Interdiction d’enregistrer en salle d’audience : saisine du conseil constitutionnel

Publié le Par Me Erika THIEL Vu 131 fois 0

Le conseil constitutionnel a été saisi par arrêt de la chambre criminelle du 3 octobre dernier d’une question prioritaire de constitutionnalité

Interdiction d’enregistrer en salle d’audience : saisine du conseil constitutionnel
Le conseil constitutionnel a été saisi par arrêt de la chambre criminelle du 3 octobre dernier d’une question prioritaire de constitutionnalité portant sur les dispositions de l’article 38 ter de la loi du 29 juillet 1981 sur la liberté de la presse disposant :

« Dès l'ouverture de l'audience des juridictions administratives ou judiciaires, l'emploi de tout appareil permettant d'enregistrer, de fixer ou de transmettre la parole ou l'image est interdit. Le président fait procéder à la saisie de tout appareil et du support de la parole ou de l'image utilisés en violation de cette interdiction.

 

Toutefois, sur demande présentée avant l'audience, le président peut autoriser des prises de vues quand les débats ne sont pas commencés et à la condition que les parties ou leurs représentants et le ministère public y consentent.

 

Toute infraction aux dispositions du présent article sera punie de 4 500 euros d'amende. Le tribunal pourra en outre prononcer la confiscation du matériel ayant servi à commettre l'infraction et du support de la parole ou de l'image utilisé.

 

Est interdite, sous les mêmes peines, la cession ou la publication, de quelque manière et par quelque moyen que ce soit, de tout enregistrement ou document obtenu en violation des dispositions du présent article »

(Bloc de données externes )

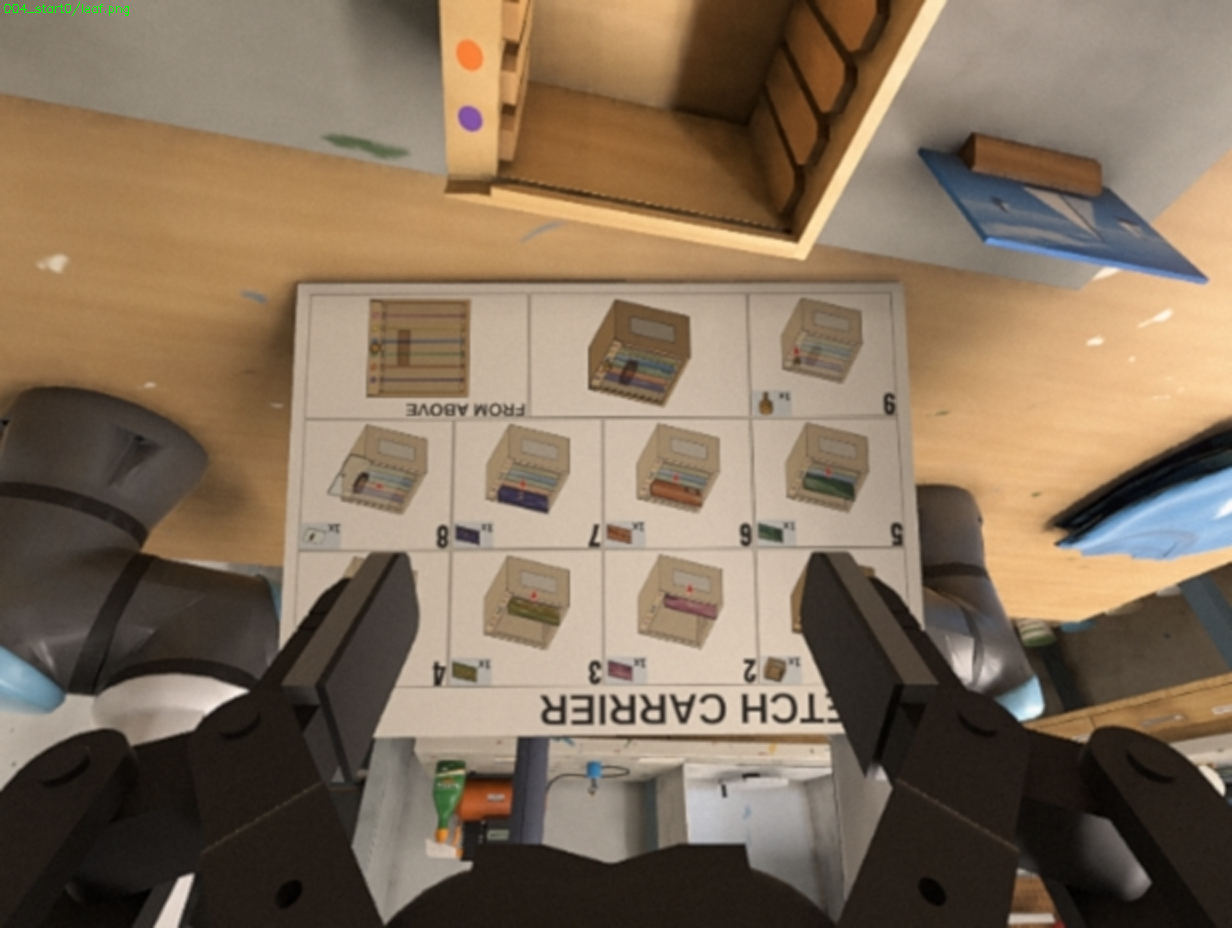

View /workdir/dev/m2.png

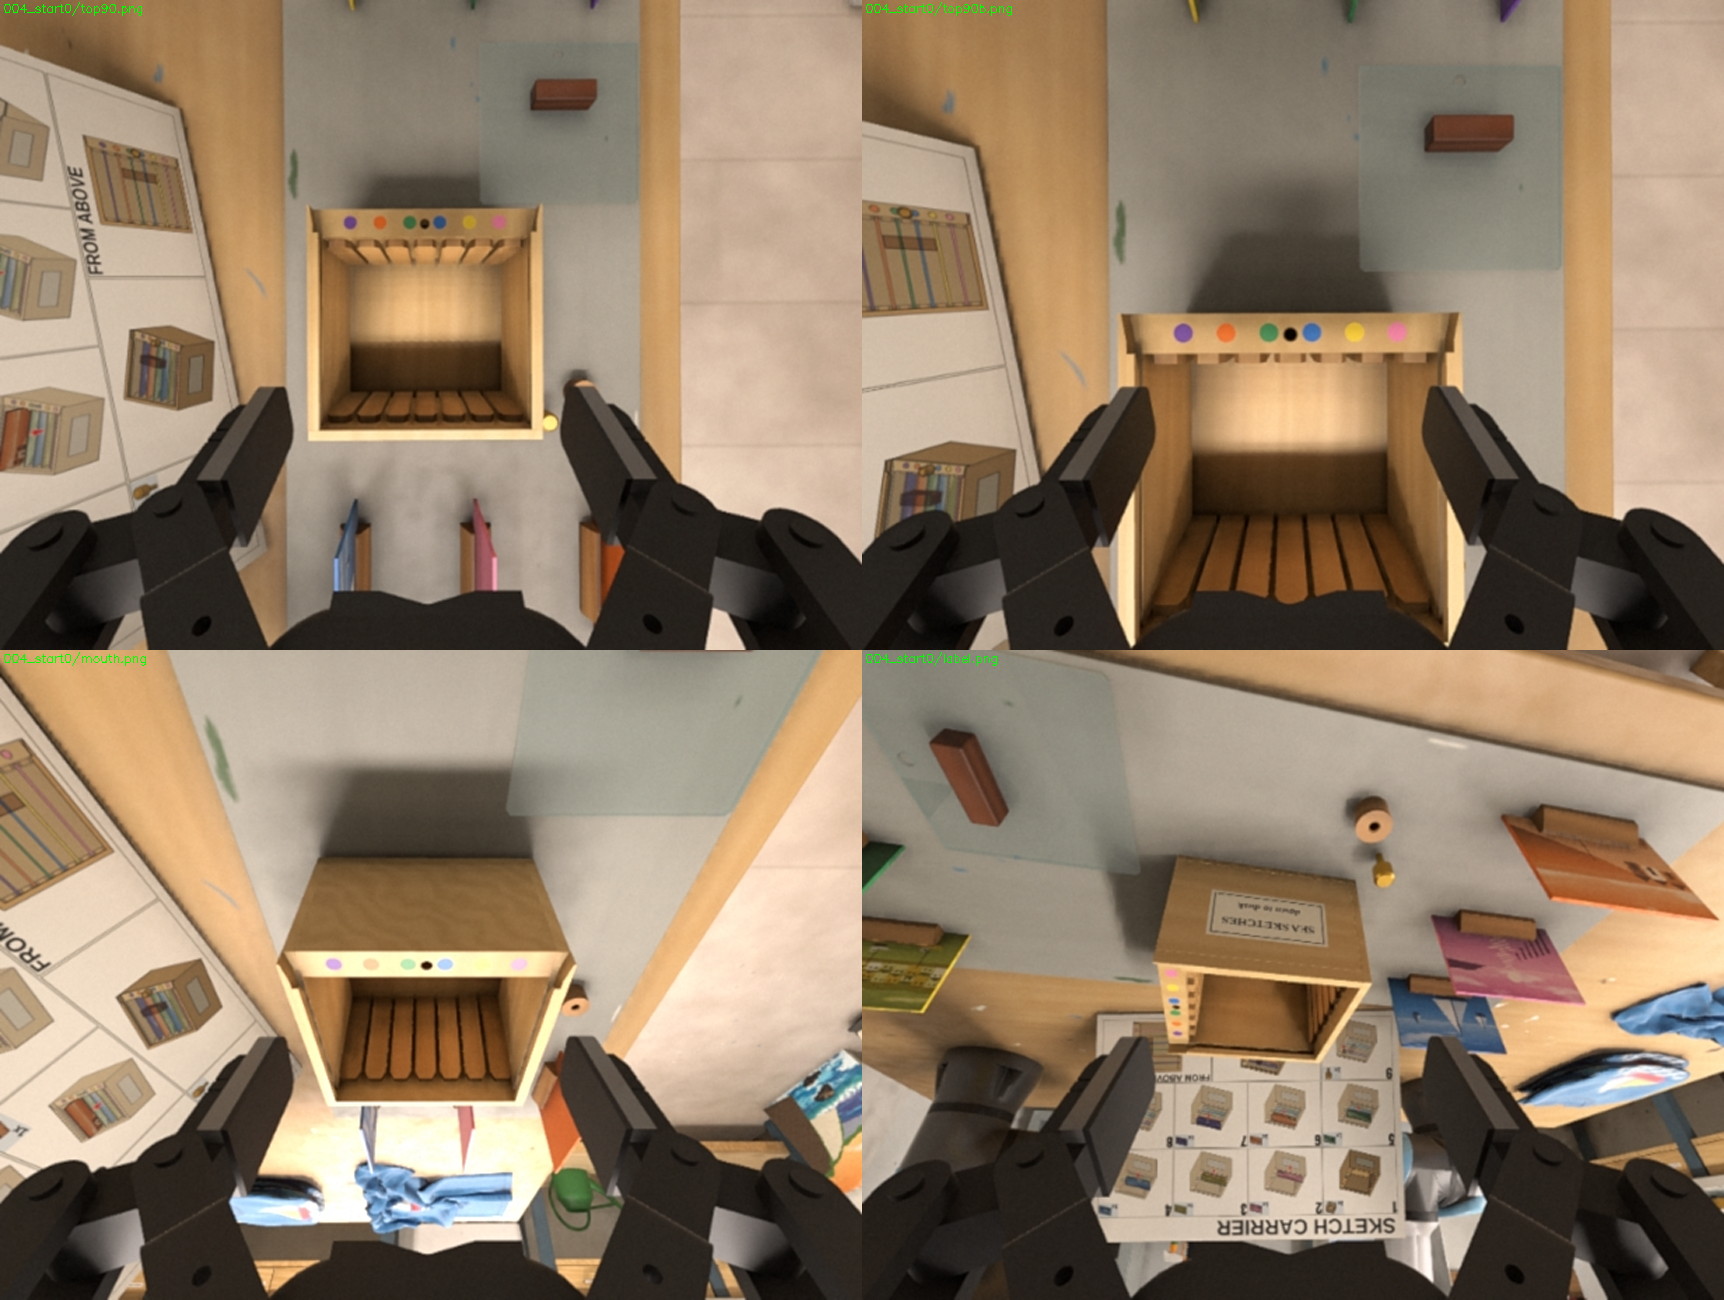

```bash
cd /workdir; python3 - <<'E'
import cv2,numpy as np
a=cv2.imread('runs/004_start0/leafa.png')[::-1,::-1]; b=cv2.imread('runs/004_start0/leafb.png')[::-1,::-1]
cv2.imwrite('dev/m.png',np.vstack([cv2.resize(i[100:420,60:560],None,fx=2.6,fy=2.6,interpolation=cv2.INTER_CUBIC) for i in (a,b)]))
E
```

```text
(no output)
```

Ces dispositions sont-elles contraires au principe de nécessité des délits et des peines et à la liberté de communication?

La chambre criminelle relève que des exceptions ont été posées à ce principe pour la cour d’assises à l’article 308 du code de procédure pénale et également dans le code du patrimoine afin de constituer des archives audiovisuelles de la justice, et renvoie la question au conseil constitutionnel en considérant : 
 
« qu’il convient en conséquence que le conseil constitutionnel puisse dire si la disposition critiquée, initialement instituée en vue de préserver la sérénité des débats devant les juridictions, protéger les droits des parties au procès et garantir l’autorité et l’impartialité de la justice, n’est pas devenue, au regard de l’évolution des techniques de communication, susceptible de constituer une atteinte disproportionnée à la liberté d’expression et de communication ».